Join Date: Oct 8th, 2006
Location: Milan
Posts: 1,385
susan53 is on a distinguished road
Default Re: lose money + an adverb and make money + an adverb

Can't deal with both of these today (time, sorry) but I'll answer the first and come back to the second another day if no-one else has answered in the meantime.


Let's start with the basic sentence. I'm not sure what you mean by "computer business skills". There are business skills, there are computer skills - but I can't think of any computer skills which are necessary specifically for business but nothing else -?? So I'd just say :

His lack of computer skills made his business lose money....

Now for the adverbs :

a) haplessly : this is very archaic. In the Brown and BNC corpora there are no examples at all of this adverb being used, and only two of the adjective, in both cases pre-modifying a noun. The Cobuild dictionary does not list the adverb at all, and again exemplifies the adjective as premodifying a noun (the hapless victim of a mis-placed murder attempt), saying that it is literary in style. So don't use this adverb at all.

b) horrendously : this is grammatically possible but still sounds a bit odd, and would certainly give the sentence a neutral to informal style. Fine if you're speaking, but the sentence sounds to me as if it's in a written, neutral style. In speaking I'd expect something like :
He had no computer skills at all and the business was losing money horrendously.

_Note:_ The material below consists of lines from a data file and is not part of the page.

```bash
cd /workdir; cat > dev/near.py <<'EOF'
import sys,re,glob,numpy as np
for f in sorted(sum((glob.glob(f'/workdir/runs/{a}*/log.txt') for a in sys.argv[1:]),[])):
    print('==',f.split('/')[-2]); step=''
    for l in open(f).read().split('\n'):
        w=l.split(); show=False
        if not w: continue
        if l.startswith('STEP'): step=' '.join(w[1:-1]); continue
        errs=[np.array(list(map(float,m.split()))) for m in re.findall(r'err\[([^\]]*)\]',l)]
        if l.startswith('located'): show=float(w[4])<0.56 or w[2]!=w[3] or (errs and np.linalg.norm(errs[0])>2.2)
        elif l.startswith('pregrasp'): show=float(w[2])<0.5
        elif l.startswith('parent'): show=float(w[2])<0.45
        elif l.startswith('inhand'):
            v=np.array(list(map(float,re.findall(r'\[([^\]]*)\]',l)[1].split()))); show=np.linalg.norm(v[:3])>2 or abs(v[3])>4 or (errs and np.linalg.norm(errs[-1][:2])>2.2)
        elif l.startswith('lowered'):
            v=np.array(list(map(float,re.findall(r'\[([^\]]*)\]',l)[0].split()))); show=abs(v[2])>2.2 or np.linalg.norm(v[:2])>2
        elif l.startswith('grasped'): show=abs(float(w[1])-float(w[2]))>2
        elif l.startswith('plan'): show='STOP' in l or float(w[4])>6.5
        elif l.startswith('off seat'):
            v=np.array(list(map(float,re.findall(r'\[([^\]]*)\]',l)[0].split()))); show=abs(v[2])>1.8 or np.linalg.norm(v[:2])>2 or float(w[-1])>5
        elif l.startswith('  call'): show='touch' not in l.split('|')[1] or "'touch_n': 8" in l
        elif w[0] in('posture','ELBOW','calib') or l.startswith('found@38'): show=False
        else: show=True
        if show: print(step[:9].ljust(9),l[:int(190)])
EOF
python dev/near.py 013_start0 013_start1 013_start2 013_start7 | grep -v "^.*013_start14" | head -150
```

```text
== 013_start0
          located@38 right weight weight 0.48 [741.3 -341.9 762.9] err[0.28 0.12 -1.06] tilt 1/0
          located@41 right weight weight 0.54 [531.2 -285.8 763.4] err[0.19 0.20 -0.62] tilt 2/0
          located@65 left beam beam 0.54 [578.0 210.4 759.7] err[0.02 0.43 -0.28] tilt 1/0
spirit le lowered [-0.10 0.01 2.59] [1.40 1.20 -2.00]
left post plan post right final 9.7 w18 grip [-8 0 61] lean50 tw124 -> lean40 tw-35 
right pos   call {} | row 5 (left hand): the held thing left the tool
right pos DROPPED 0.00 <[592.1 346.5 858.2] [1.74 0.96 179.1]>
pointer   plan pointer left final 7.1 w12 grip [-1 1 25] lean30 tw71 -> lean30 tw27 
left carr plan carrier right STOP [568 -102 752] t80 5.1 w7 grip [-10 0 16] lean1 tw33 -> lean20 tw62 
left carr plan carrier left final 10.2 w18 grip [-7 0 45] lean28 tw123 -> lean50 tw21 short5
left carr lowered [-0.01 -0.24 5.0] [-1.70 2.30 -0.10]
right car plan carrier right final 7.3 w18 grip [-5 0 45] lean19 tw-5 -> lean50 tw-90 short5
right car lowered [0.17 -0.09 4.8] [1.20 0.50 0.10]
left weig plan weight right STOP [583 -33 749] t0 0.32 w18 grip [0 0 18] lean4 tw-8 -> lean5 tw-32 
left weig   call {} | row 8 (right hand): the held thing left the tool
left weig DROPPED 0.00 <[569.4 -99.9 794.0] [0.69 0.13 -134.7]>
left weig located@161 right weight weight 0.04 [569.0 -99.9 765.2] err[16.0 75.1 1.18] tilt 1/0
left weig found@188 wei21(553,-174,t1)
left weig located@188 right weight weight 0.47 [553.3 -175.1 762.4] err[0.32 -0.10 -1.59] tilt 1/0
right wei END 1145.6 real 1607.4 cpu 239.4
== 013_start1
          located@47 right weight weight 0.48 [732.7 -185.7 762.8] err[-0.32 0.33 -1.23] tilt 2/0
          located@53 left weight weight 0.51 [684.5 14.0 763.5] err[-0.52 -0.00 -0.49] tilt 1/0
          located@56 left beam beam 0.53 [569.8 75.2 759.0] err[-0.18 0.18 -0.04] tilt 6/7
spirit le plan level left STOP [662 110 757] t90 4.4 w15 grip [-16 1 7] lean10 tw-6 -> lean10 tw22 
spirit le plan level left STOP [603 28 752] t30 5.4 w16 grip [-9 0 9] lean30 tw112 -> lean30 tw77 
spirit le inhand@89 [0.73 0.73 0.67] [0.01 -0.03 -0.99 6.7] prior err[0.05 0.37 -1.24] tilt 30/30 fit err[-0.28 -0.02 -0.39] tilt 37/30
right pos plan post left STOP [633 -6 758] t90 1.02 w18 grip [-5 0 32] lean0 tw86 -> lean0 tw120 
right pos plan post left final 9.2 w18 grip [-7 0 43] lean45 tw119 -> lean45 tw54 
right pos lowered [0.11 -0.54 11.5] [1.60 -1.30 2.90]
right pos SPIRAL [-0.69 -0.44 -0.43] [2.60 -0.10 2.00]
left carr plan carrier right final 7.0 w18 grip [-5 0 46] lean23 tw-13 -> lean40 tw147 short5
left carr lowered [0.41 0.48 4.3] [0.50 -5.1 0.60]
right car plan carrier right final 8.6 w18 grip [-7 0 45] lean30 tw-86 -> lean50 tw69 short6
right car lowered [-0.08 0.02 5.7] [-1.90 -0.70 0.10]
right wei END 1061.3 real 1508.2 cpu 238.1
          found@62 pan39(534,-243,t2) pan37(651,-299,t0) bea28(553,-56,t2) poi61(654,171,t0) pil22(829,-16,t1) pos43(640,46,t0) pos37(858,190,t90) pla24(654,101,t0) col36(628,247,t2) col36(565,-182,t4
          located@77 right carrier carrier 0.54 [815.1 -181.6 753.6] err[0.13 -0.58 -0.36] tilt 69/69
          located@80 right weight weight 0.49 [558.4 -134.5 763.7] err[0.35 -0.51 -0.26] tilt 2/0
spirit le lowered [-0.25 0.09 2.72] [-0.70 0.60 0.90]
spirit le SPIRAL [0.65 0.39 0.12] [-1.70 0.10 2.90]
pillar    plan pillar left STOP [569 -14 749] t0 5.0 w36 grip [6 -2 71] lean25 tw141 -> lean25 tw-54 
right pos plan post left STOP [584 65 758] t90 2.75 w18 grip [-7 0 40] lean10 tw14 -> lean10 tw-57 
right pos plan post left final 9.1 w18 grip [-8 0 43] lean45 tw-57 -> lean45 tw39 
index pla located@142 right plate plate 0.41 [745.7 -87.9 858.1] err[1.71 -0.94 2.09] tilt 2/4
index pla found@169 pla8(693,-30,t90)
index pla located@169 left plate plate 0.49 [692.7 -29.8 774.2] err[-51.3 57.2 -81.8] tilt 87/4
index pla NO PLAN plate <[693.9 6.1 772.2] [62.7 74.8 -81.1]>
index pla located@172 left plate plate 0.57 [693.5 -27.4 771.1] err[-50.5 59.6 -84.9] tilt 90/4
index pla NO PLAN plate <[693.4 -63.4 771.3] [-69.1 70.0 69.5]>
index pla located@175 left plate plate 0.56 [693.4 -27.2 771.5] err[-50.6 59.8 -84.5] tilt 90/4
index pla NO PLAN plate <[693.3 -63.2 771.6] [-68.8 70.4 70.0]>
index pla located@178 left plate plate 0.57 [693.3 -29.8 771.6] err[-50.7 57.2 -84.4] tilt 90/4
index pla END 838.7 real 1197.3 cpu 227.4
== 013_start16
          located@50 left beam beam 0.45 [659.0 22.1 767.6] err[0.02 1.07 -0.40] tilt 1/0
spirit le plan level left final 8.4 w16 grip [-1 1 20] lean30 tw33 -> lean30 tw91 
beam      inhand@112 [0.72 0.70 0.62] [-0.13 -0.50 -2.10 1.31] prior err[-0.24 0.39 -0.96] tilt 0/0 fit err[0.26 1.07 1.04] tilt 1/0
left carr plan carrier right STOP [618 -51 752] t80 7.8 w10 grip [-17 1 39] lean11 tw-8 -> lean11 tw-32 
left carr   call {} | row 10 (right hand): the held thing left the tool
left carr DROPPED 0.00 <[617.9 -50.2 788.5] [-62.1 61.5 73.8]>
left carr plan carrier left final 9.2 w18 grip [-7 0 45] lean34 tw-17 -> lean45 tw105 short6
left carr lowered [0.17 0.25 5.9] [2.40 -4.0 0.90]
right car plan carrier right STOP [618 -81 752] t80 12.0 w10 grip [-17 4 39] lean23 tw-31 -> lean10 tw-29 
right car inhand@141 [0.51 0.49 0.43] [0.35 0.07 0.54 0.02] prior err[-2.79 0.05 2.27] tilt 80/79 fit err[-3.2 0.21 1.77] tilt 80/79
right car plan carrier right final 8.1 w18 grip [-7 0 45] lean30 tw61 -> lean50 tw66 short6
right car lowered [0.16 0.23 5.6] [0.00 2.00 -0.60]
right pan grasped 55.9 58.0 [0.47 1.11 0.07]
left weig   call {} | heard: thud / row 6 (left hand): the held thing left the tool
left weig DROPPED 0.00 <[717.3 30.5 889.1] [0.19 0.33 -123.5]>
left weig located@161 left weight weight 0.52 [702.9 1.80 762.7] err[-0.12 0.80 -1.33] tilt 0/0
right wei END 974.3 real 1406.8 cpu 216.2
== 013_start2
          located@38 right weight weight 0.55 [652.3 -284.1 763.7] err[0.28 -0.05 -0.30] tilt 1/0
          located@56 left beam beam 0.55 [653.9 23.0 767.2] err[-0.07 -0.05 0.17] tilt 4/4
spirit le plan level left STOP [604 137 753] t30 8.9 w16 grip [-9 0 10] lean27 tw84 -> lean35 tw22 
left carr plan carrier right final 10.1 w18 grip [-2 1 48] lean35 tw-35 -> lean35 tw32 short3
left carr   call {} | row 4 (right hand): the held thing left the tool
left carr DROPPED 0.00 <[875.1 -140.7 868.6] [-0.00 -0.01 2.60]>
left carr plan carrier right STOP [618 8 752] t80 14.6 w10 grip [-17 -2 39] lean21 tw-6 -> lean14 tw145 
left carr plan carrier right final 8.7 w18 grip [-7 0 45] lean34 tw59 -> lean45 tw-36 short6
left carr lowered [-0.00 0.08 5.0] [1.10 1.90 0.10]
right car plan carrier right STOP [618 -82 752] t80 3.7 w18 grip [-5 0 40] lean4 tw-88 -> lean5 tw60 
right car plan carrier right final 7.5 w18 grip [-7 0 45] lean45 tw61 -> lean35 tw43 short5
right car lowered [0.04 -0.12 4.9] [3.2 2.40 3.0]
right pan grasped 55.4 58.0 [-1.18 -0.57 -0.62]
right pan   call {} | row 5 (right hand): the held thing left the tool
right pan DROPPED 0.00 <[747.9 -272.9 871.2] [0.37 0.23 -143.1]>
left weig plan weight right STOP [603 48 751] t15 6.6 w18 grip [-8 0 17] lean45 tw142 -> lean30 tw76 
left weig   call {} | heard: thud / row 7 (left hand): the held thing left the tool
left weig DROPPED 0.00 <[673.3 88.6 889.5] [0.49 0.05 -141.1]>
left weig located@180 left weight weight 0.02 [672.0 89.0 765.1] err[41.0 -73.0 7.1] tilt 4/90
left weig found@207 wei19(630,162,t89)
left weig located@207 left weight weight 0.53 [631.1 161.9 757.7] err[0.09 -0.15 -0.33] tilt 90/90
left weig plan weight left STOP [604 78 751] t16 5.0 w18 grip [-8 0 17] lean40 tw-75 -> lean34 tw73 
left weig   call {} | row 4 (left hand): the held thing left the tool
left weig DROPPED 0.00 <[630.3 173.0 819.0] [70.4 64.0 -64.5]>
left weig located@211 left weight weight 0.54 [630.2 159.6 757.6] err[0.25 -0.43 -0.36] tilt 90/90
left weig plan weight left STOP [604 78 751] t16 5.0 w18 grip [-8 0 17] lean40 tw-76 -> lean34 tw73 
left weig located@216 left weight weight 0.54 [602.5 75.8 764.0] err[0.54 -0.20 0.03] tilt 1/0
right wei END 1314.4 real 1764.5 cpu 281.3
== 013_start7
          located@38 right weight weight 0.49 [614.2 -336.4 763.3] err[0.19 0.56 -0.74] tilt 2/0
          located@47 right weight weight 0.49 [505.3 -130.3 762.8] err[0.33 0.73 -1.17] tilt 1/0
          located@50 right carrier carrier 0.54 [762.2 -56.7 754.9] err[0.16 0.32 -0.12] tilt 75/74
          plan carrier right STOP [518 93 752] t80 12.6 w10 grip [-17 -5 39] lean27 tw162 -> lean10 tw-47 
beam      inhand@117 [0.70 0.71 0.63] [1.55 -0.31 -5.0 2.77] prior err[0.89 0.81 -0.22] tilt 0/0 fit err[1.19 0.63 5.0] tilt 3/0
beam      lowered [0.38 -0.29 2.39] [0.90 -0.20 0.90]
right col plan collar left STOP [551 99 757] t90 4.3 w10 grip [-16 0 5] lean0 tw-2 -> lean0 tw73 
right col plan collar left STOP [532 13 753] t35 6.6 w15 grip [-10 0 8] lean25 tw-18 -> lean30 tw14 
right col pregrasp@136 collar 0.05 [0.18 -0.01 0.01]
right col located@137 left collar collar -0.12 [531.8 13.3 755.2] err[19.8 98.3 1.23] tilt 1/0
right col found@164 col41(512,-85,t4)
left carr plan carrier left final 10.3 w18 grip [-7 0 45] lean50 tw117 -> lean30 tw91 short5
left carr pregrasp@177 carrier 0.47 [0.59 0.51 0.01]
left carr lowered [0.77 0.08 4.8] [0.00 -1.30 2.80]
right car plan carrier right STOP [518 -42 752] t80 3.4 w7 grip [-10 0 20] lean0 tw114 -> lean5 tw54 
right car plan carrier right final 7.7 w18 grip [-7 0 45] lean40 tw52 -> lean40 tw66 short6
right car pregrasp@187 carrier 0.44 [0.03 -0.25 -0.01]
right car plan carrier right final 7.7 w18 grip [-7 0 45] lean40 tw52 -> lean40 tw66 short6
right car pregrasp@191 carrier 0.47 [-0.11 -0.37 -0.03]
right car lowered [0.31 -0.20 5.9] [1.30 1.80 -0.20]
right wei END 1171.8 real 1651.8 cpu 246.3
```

c) atrociously : Again, grammatically OK but open to all the objections above. And it doesn't really collocate with loss of money. The only collocation I can find associated to money is : It was atrociously expensive.

So my answer would be

a) Don't use an adverb at all. If you're writing in a neutral to formal style, change the sentence to eg His lack of computer skills caused his business to lose a large amount of money.
or His lack of computer skills resulted in excessive/appalling losses for the business

b) If on the other hand, you are speaking more informally, then what I said above would be possible : He had no computer skills at all and the business was losing money horrendously.. However, there is also a colloquial expression that could be used adverbially : He had no computer skills at all and the business was losing money hand over fist.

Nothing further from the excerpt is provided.